Final answer:
To determine the fall time for a ball from 20 meters, we use the free fall motion equation with a displacement of 20 m, initial velocity of 0, and gravitational acceleration of 9.8 m/s². The calculated time is approximately 2.02 seconds.
Step-by-step explanation:
To calculate the time it takes for a ball to fall from a height of 20 meters, we can use the basic equations of motion for objects in free fall.
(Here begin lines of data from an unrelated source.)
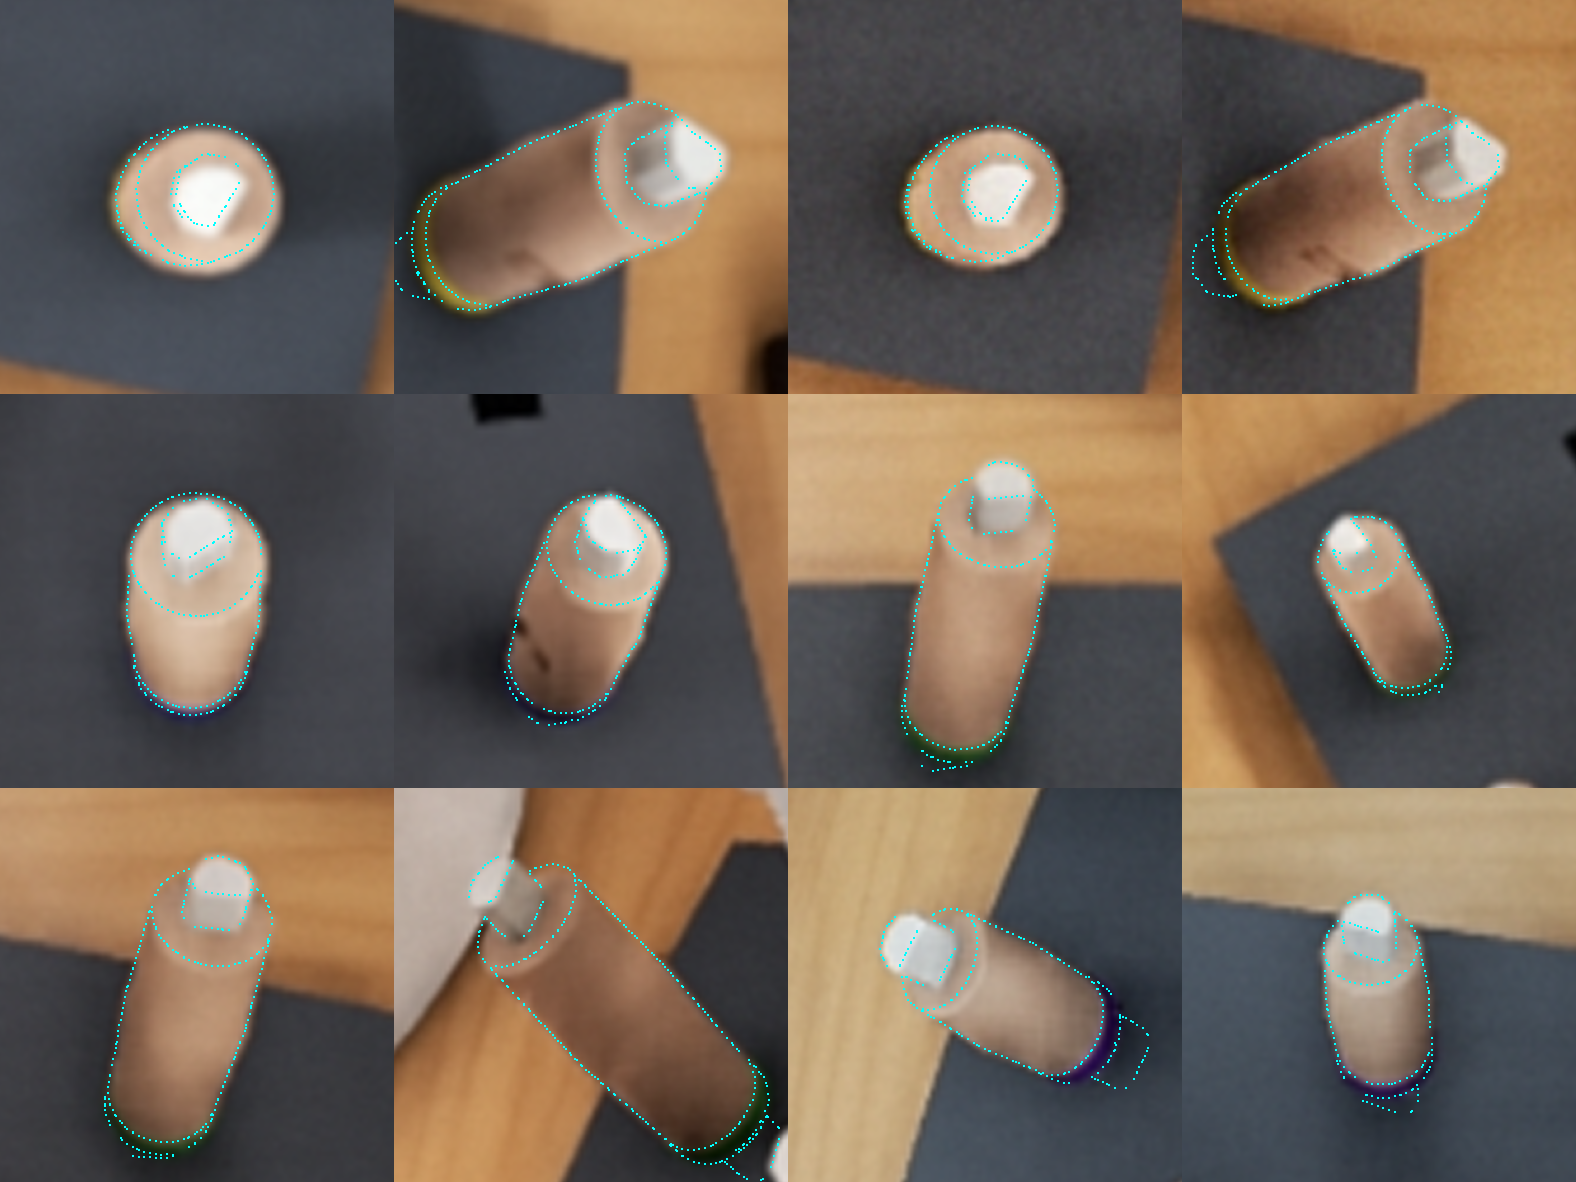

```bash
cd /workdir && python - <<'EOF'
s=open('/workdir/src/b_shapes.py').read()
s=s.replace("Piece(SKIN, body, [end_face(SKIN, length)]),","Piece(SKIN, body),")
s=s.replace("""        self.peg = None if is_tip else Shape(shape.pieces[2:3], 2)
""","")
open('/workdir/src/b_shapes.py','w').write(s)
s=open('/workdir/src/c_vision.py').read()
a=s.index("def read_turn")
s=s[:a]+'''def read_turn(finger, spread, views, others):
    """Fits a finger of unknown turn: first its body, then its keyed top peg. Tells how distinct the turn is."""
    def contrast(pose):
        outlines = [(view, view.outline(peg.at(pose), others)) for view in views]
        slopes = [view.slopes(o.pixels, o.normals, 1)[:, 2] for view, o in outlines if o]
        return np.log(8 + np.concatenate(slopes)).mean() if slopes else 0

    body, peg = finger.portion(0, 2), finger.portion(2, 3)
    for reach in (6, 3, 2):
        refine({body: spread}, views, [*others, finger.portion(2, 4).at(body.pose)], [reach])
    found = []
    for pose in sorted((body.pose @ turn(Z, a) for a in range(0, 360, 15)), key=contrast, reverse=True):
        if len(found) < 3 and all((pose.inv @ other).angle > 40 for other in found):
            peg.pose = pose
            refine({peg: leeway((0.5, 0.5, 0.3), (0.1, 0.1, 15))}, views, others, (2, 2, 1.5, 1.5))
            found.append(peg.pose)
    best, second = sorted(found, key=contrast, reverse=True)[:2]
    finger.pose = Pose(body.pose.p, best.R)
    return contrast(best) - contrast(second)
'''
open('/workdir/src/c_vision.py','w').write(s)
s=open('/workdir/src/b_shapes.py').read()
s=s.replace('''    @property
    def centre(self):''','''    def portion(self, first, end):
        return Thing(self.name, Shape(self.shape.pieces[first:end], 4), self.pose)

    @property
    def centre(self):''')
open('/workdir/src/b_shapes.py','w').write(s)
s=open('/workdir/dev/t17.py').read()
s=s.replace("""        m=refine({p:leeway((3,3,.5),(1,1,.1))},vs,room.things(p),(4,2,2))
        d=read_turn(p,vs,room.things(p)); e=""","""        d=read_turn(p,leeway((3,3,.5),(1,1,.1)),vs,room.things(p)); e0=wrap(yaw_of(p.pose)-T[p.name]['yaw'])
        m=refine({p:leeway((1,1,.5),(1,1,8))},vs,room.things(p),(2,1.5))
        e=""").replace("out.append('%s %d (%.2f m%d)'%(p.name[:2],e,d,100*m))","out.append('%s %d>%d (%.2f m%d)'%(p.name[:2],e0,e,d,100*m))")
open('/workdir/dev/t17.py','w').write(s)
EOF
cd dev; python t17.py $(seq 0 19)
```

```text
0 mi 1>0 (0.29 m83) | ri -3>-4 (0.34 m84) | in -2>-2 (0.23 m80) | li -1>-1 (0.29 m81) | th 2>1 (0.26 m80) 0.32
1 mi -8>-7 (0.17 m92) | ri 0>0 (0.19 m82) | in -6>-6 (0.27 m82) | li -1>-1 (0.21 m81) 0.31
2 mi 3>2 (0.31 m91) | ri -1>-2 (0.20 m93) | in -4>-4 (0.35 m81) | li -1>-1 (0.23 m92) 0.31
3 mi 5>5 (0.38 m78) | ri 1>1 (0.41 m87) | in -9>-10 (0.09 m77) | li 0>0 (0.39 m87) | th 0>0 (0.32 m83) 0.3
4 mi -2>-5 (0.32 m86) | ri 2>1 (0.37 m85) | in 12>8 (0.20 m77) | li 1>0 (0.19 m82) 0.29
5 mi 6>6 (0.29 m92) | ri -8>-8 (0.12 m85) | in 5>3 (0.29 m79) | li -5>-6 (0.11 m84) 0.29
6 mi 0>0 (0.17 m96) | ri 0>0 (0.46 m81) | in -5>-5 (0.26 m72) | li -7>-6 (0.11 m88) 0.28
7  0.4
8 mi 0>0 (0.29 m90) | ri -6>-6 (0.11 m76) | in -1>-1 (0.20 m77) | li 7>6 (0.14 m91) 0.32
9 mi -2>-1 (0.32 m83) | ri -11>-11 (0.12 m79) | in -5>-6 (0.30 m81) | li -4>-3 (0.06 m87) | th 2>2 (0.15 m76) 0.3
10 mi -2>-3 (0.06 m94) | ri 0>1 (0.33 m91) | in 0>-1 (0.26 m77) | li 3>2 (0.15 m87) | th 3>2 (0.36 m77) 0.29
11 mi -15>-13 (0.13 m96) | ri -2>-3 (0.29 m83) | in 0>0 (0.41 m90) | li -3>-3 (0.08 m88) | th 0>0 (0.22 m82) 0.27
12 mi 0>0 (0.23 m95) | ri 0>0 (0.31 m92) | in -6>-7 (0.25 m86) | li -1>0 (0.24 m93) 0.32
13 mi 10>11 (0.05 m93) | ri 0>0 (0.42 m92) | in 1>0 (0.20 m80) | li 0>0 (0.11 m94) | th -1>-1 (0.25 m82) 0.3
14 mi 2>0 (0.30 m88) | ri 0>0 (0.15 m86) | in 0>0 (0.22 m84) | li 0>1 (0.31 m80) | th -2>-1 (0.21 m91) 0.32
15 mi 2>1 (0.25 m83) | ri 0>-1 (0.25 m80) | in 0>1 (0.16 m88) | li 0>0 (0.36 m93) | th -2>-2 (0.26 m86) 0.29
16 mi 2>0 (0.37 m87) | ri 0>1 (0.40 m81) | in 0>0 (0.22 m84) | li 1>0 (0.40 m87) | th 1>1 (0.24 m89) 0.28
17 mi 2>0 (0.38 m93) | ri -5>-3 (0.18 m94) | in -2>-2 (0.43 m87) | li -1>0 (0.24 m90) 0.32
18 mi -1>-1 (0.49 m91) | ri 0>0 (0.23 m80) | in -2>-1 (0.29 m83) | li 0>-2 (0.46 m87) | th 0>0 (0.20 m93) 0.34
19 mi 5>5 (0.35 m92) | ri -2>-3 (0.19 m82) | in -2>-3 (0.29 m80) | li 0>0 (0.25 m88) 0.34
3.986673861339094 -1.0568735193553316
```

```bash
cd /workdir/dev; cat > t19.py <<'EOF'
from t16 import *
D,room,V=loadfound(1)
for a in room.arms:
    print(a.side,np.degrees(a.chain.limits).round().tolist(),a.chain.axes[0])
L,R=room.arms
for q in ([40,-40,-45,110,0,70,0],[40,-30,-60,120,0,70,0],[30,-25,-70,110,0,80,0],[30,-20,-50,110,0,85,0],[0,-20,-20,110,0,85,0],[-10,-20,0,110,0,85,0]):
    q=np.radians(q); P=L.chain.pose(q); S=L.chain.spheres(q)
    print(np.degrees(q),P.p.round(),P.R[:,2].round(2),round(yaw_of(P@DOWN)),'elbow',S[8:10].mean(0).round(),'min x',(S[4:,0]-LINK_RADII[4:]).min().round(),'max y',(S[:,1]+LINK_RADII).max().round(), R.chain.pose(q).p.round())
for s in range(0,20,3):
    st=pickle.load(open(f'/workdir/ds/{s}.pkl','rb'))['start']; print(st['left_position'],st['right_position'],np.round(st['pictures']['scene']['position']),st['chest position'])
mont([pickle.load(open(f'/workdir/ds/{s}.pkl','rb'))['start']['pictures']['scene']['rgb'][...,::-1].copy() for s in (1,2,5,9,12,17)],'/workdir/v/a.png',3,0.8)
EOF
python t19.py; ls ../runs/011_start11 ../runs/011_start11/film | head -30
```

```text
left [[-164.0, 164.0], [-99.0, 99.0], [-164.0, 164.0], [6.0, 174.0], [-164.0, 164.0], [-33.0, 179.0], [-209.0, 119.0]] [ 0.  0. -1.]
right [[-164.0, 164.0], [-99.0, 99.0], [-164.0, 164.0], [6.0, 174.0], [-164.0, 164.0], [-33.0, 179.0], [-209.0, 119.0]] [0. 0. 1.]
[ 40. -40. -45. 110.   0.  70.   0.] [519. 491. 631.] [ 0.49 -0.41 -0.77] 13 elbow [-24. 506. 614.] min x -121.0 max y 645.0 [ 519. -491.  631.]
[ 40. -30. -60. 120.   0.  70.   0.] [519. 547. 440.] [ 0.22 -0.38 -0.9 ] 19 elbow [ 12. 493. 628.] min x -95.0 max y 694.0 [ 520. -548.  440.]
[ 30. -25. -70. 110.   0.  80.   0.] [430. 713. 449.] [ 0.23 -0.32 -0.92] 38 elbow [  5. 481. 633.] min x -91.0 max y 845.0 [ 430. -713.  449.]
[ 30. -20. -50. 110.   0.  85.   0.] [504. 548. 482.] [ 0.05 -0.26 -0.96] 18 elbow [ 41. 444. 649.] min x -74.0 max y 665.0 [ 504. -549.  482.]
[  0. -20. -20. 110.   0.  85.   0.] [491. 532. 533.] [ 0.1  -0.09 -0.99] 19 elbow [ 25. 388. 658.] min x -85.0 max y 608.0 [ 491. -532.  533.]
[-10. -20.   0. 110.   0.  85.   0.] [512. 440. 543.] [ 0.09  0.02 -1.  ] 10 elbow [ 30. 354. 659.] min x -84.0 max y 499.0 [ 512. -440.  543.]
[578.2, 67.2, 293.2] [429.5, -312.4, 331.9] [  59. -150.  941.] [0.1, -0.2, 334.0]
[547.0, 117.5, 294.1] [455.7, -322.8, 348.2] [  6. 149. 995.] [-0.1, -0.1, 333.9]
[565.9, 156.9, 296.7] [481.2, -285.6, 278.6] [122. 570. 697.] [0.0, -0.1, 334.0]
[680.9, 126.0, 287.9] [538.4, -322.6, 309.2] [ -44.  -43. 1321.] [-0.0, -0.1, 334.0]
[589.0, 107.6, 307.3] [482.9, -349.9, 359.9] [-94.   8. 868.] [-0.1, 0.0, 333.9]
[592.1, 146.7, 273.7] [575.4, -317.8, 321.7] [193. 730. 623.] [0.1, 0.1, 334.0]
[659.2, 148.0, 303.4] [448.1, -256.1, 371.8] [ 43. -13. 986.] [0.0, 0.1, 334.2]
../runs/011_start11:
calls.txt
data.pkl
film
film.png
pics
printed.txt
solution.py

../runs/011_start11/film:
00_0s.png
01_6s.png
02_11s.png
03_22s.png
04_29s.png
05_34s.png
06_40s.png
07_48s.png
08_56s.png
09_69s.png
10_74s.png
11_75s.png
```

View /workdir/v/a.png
The formula to find the time (t) taken by an object dropped from rest (initial velocity u = 0) under the influence of gravity (g = 9.8 m/s2) is derived from the equation:
s = ut + 1/2 gt2
Where:
- s is the displacement, which is 20 m in this case,
- u is the initial velocity, which is 0 because the ball is released and not thrown,
- g is the acceleration due to gravity (approximately 9.8 m/s2 on Earth),
- t is the time.
By substituting the values into the formula, we get:
20 = 0 * t + 1/2 * 9.8 * t2
20 = 4.9 * t2
To find t, we divide both sides by 4.9,
t2 = 20 / 4.9
t2 = 4.08
And by taking the square root,
t = √4.08
t ≈ 2.02 s
Therefore, the time it takes for a ball to fall from a height of 20 meters is approximately 2.02 seconds.